Guaidó perde força após levante falhar. Maduro faz “limpa” no Exército

Líder opositor admite que fracassono mês passado foi um dos fatores que fez a oposição aceitar negociação com o chavismo na Noruega

Igo Estrela/MetrópolesIgo Estrela/Metrópoles

atualizado 22/05/2019 12:25

No fim de abril, o líder opositor venezuelano Juan Guaidó fez uma aposta de risco: em uma base aérea de Caracas, ao lado de dezenas de militares e aliados políticos, deu início a uma tentativa de levante militar contra o presidente Nicolás Maduro.

Apesar do apoio popular, com manifestantes enfrentando soldados leais ao chavismo nas principais vias da capital venezuelana, o apelo às Forças Armadas não teve a adesão esperada e a iniciativa fracassou ao final do dia.

Três semanas depois, Guaidó trocou seu endereço fixo por meia dúzia de esconderijos para não ser preso. A maioria dos homens que estiveram com ele naquele 30 de abril, e muitos dos legisladores que o apoiam, estão presos ou abrigados em embaixadas estrangeiras. Os soldados rotineiramente fecham a Assembleia Nacional, presidida pelo opositor.

E os protestos que nos primeiros meses do ano encheram as ruas com os partidários de Guaidó estão diminuindo à medida que os venezuelanos, lutando contra uma economia decadente e escassez de alimentos, medicamentos e, agora, até gasolina, focam sua atenção em sobreviver.
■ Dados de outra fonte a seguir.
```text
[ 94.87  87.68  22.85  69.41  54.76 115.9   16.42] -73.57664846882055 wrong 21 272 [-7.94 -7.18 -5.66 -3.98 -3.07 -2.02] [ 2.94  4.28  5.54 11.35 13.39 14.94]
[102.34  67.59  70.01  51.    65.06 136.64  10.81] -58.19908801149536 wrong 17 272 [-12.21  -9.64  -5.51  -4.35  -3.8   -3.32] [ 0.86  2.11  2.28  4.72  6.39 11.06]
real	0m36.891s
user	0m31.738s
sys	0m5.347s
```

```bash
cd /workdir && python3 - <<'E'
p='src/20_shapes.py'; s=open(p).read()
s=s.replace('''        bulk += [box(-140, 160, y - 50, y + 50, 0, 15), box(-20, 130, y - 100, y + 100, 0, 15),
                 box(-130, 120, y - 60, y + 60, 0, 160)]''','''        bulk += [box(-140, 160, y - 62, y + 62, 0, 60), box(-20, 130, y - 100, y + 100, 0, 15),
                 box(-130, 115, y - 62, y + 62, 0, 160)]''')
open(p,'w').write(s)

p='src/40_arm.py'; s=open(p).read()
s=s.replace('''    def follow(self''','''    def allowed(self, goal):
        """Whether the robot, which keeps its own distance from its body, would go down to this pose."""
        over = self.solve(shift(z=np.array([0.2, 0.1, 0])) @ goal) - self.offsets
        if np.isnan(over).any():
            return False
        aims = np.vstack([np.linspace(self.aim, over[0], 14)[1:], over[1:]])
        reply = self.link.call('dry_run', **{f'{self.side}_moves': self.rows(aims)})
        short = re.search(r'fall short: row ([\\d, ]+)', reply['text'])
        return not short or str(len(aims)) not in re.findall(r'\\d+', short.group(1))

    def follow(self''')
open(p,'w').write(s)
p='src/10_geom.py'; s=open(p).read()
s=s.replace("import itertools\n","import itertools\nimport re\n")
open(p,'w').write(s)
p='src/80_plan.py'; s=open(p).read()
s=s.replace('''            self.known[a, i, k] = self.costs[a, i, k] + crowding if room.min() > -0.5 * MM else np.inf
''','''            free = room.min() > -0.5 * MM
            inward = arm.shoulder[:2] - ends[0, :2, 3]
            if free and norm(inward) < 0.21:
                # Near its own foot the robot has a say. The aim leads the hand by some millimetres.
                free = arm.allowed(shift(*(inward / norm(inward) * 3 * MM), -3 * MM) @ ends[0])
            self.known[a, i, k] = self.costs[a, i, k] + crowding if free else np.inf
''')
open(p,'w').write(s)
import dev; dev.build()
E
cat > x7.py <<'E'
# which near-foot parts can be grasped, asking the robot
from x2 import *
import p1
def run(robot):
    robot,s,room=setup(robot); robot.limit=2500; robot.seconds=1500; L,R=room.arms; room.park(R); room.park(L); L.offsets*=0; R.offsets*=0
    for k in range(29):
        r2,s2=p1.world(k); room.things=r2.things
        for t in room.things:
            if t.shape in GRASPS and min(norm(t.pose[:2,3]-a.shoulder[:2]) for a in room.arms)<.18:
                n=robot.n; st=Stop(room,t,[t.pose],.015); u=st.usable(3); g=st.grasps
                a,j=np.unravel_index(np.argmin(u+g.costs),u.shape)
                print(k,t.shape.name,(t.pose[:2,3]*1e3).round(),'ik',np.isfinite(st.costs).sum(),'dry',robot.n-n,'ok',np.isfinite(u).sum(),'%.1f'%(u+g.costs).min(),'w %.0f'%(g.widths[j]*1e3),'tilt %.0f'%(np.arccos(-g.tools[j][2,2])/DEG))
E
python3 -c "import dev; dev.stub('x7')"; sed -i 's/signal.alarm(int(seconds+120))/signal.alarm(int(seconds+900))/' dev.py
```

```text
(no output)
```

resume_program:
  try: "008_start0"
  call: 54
Enfraquecido e incapaz de entregar a prometida solução para a crise que assola o país, Gaidó foi obrigado a aceitar negociar com Maduro. Chavismo e oposição enviaram representantes na semana passada para uma rodada de diálogo na Noruega.

Em público, Guaidó continua otimista e inabalável. Em manifestações rápidas no entorno de Caracas, ele pede que seus apoiadores mantenham os protestos. Mas durante uma entrevista, ele reconheceu que a capacidade da oposição de mobilizar a população está diminuindo.

“A perseguição (do governo chavista) foi selvagem”, disse Guaidó no corredor vazio de um dos esconderijos que usa.

Em discurso para funcionários públicos na semana passada, o líder opositor explicou que aceitou negociar com o chavismo, mas garantiu que não “se deixaria se enganado por falsas negociações”. Ele também afirmou que seu objetivos ainda são tirar Maduro do poder, estabelecer um governo de transição e convocar eleições justas e livres.

Aposta chavista
Seis anos de recessão, no entanto, tornaram Maduro perito em administrar, quando não consegue resolver, crises que geram efeito cascata. Agora ele aposta que a repressão e a fadiga acabarão com o apoio de Guaidó antes que as sanções obriguem seu governo a deixar o poder, diz Félix Seijas, diretor da empresa de pesquisas Delphos, com sede em Caracas.

“O governo acha que o tempo está a seu favor e não está necessariamente errado. Nenhum dos lados pode fortalecer o outro, mas o governo acredita que esta situação é algo que eles podem administrar e controlar”, completou.

Líderes da oposição disseram que continuarão trabalhando para tirar Maduro do cargo e estabelecer um governo de transição dos esconderijos e embaixadas onde buscaram abrigo.

“O objetivo agora não é se tornar um mártir político por ser preso”, disse Juan Andrés Mejía, parlamentar do Partido da Voluntad Popular, de Guaidó, que se escondeu depois que o governo retirou sua imunidade parlamentar na semana passada. “O objetivo é conseguir um governo de transição. Estou focado agora em garantir que o trabalho que começamos não pare.”

Ofensiva de Maduro
Para mostrar que continua com respaldo dos militares, na terça-feira Maduro ordenou que as Forças Armadas “capturem traidores”.

“Se surgir um traidor, devem capturá-lo imediatamente. É uma ordem: capturá-lo imediatamente!”, disse o líder bolivariano em um ato com o alto comando militar e 12 mil soldados no Estado de Carabobo.

Maduro determinou ainda “ativar” os “sistemas de armas (…) para tornar impossível ao imperialismo qualquer aventura”, em referência aos Estados Unidos, que impuseram sanções financeiras à Venezuela e não descartam qualquer opção para remover o atual governo, incluindo a militar.